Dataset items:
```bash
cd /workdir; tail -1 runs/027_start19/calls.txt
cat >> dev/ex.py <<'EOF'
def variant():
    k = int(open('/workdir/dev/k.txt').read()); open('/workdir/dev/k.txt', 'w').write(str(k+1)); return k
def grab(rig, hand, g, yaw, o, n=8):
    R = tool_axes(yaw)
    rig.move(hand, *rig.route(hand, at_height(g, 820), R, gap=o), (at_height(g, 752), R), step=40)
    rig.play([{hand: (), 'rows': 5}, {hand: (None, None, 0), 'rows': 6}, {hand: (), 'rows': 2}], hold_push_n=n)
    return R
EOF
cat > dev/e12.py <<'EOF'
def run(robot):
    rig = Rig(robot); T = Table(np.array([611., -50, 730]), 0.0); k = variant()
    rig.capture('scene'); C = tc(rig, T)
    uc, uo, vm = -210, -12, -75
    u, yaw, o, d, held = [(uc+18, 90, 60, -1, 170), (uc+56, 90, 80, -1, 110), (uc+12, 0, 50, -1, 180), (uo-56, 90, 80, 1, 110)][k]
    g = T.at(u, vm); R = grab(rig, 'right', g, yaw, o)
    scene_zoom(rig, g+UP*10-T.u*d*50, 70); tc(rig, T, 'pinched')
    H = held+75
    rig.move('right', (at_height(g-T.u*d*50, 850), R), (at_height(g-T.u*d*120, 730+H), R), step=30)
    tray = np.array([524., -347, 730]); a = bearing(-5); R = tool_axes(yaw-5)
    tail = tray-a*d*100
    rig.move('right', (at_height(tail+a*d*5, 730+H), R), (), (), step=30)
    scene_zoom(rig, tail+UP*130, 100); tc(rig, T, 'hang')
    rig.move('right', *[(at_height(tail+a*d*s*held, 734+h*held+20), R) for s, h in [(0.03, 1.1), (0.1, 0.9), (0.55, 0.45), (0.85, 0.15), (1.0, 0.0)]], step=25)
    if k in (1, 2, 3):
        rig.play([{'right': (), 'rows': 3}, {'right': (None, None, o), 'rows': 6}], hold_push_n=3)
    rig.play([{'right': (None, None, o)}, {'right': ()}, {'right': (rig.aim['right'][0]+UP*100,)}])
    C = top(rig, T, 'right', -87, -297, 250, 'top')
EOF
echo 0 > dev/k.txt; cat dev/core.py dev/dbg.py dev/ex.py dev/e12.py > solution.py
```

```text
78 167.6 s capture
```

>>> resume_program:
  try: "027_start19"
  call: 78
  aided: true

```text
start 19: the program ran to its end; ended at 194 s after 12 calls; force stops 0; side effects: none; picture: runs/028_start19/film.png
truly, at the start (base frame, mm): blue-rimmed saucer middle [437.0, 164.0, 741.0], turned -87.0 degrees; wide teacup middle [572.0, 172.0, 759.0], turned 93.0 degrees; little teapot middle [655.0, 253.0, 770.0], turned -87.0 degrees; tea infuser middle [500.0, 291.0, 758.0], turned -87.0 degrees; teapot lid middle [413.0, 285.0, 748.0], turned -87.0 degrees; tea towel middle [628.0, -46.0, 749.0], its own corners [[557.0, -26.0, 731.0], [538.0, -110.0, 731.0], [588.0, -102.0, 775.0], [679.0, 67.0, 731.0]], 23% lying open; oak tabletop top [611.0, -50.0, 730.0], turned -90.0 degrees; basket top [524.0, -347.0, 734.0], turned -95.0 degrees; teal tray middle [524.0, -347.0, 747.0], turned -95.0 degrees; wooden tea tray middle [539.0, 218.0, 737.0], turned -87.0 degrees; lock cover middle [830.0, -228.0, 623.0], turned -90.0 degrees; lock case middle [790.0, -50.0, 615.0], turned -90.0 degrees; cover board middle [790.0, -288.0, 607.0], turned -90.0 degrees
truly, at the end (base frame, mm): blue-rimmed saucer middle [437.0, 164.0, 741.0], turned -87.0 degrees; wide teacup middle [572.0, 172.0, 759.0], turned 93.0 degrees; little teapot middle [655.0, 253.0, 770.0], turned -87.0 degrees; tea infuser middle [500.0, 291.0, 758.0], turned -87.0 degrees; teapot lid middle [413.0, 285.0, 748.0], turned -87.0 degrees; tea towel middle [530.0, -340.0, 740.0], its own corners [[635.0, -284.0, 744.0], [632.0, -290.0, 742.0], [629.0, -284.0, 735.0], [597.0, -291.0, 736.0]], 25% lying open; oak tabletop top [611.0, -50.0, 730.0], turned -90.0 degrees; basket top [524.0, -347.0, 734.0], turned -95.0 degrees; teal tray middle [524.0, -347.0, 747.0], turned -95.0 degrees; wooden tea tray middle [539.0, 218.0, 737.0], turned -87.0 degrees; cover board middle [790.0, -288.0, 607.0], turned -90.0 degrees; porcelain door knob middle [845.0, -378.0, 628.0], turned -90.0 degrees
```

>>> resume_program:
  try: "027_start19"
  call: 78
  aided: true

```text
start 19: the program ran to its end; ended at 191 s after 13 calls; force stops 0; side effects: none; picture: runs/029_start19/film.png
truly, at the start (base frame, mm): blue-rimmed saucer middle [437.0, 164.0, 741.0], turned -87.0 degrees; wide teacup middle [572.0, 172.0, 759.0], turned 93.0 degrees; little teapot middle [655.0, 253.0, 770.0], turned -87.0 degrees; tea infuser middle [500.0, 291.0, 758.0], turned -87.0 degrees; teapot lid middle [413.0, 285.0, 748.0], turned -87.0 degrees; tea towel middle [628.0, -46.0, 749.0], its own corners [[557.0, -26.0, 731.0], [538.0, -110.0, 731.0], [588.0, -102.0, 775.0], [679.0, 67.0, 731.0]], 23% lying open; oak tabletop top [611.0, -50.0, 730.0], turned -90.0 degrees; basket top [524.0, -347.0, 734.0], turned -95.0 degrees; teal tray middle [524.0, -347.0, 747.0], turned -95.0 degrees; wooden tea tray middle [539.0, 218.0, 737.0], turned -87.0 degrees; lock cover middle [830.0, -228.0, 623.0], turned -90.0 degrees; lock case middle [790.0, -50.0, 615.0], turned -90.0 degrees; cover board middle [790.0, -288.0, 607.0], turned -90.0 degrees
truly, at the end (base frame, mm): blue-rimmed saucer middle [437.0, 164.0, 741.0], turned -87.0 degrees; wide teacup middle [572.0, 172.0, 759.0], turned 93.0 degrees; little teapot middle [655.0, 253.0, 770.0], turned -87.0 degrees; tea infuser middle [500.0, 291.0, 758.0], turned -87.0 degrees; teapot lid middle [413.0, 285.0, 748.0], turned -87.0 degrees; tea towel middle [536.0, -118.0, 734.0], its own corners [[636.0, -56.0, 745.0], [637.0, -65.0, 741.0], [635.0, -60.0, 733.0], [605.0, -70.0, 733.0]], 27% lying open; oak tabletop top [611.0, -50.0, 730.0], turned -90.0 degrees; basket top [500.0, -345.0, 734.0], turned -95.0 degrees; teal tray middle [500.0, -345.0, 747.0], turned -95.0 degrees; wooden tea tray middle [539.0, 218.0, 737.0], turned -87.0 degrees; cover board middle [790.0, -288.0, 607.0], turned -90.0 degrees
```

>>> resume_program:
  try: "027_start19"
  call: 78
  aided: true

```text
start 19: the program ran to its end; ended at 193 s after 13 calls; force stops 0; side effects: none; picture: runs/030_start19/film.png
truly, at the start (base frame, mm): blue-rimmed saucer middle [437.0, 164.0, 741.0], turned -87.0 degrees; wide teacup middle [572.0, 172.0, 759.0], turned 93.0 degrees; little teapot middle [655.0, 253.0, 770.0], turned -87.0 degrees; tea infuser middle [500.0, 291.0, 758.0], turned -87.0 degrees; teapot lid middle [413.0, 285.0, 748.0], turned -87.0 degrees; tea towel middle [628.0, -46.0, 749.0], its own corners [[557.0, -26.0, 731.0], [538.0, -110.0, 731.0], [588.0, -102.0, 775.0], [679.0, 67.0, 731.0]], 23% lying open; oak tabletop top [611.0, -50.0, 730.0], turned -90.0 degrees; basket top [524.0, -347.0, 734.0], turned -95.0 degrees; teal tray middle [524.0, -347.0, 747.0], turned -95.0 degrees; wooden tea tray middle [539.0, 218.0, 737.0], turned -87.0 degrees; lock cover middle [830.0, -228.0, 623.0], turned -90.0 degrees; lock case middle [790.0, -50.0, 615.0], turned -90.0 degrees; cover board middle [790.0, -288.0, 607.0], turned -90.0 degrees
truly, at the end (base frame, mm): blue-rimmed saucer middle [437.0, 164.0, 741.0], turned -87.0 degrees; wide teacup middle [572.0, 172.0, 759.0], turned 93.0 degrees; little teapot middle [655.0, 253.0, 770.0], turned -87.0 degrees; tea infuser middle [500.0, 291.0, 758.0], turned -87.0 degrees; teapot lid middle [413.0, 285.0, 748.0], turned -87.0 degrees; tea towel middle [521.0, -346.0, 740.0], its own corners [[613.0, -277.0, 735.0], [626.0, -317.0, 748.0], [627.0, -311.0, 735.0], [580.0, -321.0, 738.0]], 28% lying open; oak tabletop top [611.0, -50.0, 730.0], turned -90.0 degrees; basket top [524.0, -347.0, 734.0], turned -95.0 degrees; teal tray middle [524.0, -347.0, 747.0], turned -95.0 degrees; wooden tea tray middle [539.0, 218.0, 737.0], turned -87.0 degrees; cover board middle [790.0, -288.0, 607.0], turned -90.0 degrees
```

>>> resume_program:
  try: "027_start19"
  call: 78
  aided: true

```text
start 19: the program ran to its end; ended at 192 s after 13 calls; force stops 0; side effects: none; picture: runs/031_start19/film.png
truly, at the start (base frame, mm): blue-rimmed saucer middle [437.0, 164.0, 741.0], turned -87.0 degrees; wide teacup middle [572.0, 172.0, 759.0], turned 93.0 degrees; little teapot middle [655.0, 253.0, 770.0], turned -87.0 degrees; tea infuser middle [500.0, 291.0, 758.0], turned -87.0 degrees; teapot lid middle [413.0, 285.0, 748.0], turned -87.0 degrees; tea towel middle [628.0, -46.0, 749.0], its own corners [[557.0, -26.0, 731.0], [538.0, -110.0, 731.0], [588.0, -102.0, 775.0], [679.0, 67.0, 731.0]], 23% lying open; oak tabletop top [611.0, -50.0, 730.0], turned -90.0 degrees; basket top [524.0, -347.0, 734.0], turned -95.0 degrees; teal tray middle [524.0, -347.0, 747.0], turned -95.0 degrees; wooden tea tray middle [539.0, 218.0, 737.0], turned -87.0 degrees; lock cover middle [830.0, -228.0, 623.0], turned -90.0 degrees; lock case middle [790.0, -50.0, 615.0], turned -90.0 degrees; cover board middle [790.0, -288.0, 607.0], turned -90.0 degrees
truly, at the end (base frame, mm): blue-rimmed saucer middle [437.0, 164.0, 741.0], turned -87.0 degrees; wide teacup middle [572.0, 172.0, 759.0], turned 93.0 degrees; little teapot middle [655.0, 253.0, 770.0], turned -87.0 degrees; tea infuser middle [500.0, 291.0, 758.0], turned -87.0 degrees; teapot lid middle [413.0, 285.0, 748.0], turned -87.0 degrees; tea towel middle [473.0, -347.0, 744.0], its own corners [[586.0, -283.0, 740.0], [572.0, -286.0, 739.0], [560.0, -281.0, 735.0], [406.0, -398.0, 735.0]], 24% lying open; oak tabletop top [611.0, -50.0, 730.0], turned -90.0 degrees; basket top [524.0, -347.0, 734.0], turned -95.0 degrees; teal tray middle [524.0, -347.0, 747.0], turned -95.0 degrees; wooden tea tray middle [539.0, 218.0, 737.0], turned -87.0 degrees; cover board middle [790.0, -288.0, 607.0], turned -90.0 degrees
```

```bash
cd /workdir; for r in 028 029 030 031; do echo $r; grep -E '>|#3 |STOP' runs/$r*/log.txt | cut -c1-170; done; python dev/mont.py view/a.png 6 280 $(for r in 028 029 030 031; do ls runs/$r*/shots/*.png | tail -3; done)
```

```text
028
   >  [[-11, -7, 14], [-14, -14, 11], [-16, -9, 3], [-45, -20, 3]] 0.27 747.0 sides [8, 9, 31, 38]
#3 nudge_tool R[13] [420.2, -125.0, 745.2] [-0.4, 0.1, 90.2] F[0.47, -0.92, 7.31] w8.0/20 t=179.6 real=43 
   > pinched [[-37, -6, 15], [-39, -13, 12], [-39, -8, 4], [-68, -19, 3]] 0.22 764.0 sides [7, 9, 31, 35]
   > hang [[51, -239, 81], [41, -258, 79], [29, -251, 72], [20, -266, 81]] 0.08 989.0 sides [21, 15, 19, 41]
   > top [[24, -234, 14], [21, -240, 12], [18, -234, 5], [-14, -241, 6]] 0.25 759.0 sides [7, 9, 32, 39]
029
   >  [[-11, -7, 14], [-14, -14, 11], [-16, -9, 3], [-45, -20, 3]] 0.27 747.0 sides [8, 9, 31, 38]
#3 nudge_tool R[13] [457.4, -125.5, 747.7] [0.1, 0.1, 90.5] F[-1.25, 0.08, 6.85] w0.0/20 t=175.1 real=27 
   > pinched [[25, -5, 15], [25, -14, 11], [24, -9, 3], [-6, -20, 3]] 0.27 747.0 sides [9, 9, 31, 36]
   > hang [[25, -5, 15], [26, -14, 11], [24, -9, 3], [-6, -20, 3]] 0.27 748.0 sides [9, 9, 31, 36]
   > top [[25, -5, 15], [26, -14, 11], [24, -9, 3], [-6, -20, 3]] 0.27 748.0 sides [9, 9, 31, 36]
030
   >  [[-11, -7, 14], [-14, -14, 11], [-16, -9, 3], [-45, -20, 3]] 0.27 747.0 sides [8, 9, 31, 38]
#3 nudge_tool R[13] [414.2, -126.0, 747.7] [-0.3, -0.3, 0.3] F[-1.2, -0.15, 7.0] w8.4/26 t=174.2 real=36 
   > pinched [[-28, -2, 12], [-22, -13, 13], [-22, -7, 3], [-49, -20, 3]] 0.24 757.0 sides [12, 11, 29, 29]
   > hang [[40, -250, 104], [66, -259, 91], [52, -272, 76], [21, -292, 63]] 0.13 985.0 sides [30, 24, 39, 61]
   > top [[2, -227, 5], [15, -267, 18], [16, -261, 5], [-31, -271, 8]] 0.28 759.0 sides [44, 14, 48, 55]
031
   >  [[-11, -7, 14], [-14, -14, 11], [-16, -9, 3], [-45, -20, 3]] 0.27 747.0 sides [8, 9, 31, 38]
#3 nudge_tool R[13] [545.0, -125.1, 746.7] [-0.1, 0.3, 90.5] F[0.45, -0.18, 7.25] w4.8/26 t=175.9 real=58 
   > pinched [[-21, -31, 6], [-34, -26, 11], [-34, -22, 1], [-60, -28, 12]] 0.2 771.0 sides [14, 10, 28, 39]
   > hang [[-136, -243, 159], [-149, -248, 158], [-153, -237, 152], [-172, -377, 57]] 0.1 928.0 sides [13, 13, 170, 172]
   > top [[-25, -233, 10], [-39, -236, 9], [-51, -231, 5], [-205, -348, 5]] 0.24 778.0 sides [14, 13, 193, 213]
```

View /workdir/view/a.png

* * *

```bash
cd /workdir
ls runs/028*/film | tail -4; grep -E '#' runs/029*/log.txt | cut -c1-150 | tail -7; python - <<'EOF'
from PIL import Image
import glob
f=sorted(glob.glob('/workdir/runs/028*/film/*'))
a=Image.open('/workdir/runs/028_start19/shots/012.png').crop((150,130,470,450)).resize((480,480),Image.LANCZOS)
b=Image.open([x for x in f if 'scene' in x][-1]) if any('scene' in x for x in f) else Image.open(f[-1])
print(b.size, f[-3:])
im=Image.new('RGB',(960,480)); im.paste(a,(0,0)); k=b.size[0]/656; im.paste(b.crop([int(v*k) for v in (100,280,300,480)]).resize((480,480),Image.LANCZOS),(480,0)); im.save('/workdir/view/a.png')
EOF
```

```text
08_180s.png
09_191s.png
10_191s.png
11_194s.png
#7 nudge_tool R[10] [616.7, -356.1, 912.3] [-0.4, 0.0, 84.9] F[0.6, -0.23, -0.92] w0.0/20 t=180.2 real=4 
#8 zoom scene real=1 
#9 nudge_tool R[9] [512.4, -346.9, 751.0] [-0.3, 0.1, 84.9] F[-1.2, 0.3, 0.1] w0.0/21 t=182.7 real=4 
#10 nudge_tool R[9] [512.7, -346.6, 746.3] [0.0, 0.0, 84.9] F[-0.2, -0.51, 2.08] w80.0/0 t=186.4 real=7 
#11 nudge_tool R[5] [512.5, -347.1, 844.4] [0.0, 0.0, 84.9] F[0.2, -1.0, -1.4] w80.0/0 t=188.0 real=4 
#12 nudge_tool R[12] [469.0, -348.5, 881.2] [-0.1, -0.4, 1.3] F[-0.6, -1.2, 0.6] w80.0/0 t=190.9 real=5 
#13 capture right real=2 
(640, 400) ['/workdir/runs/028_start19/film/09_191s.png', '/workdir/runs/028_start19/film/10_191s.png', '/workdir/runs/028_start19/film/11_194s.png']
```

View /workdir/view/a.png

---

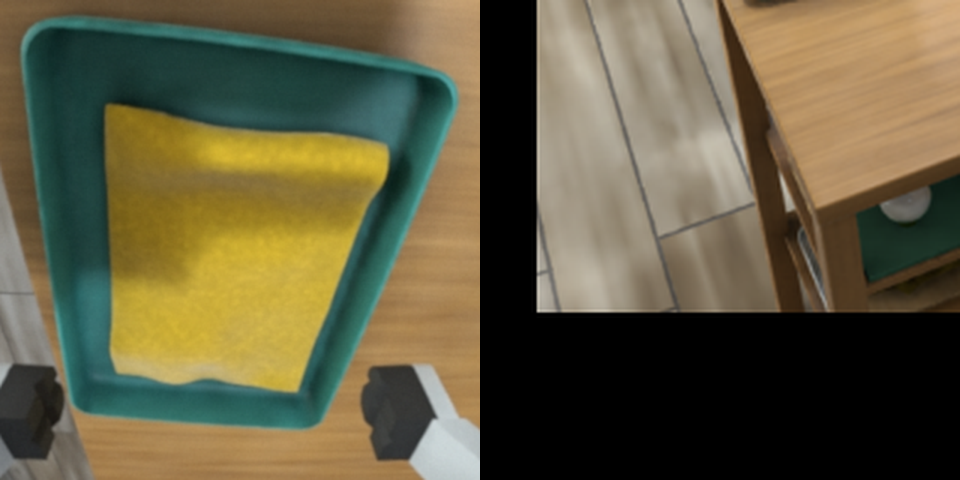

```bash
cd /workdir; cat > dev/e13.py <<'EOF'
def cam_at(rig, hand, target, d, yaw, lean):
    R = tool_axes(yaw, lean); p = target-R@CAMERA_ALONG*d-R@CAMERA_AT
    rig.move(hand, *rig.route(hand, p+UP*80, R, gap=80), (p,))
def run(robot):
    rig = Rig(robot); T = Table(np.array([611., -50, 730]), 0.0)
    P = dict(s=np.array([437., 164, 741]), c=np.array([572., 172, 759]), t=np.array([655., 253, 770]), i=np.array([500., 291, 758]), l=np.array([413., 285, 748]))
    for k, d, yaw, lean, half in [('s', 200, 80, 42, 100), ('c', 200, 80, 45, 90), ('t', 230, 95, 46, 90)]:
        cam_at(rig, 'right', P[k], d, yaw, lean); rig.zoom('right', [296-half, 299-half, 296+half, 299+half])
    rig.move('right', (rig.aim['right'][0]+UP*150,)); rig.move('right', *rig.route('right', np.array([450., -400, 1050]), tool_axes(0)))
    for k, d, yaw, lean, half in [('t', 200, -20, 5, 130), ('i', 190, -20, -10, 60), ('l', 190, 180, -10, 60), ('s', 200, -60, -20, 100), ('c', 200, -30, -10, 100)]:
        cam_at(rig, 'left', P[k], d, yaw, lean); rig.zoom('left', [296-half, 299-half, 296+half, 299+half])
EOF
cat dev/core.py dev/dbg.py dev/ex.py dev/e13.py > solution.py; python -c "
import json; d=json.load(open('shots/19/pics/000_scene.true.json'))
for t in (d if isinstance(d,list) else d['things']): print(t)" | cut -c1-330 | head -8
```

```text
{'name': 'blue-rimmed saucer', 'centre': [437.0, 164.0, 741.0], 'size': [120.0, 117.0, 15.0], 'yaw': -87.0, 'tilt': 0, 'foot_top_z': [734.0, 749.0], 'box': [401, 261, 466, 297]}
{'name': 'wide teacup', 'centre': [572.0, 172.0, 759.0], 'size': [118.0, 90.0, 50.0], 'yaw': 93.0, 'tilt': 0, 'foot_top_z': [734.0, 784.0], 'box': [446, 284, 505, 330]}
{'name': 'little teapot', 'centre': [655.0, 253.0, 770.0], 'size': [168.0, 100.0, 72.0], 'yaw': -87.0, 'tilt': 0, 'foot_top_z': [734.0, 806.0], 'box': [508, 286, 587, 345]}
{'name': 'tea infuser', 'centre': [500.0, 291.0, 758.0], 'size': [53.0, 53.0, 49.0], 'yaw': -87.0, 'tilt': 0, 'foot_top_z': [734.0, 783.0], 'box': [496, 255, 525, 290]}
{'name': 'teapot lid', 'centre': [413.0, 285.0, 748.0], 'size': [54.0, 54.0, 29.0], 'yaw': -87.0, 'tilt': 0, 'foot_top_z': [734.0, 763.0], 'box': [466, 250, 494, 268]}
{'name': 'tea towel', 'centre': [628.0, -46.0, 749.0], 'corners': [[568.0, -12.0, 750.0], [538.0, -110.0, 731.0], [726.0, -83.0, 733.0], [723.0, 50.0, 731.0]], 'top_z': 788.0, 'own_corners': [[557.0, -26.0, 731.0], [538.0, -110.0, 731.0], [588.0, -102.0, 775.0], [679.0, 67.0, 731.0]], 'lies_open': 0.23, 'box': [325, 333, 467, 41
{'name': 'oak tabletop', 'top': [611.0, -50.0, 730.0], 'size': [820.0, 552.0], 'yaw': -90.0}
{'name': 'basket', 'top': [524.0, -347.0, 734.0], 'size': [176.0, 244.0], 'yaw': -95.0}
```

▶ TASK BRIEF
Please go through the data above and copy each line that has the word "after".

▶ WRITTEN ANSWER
start 19: the program ran to its end; ended at 194 s after 12 calls; force stops 0; side effects: none; picture: runs/028_start19/film.png
start 19: the program ran to its end; ended at 191 s after 13 calls; force stops 0; side effects: none; picture: runs/029_start19/film.png
start 19: the program ran to its end; ended at 193 s after 13 calls; force stops 0; side effects: none; picture: runs/030_start19/film.png
start 19: the program ran to its end; ended at 192 s after 13 calls; force stops 0; side effects: none; picture: runs/031_start19/film.png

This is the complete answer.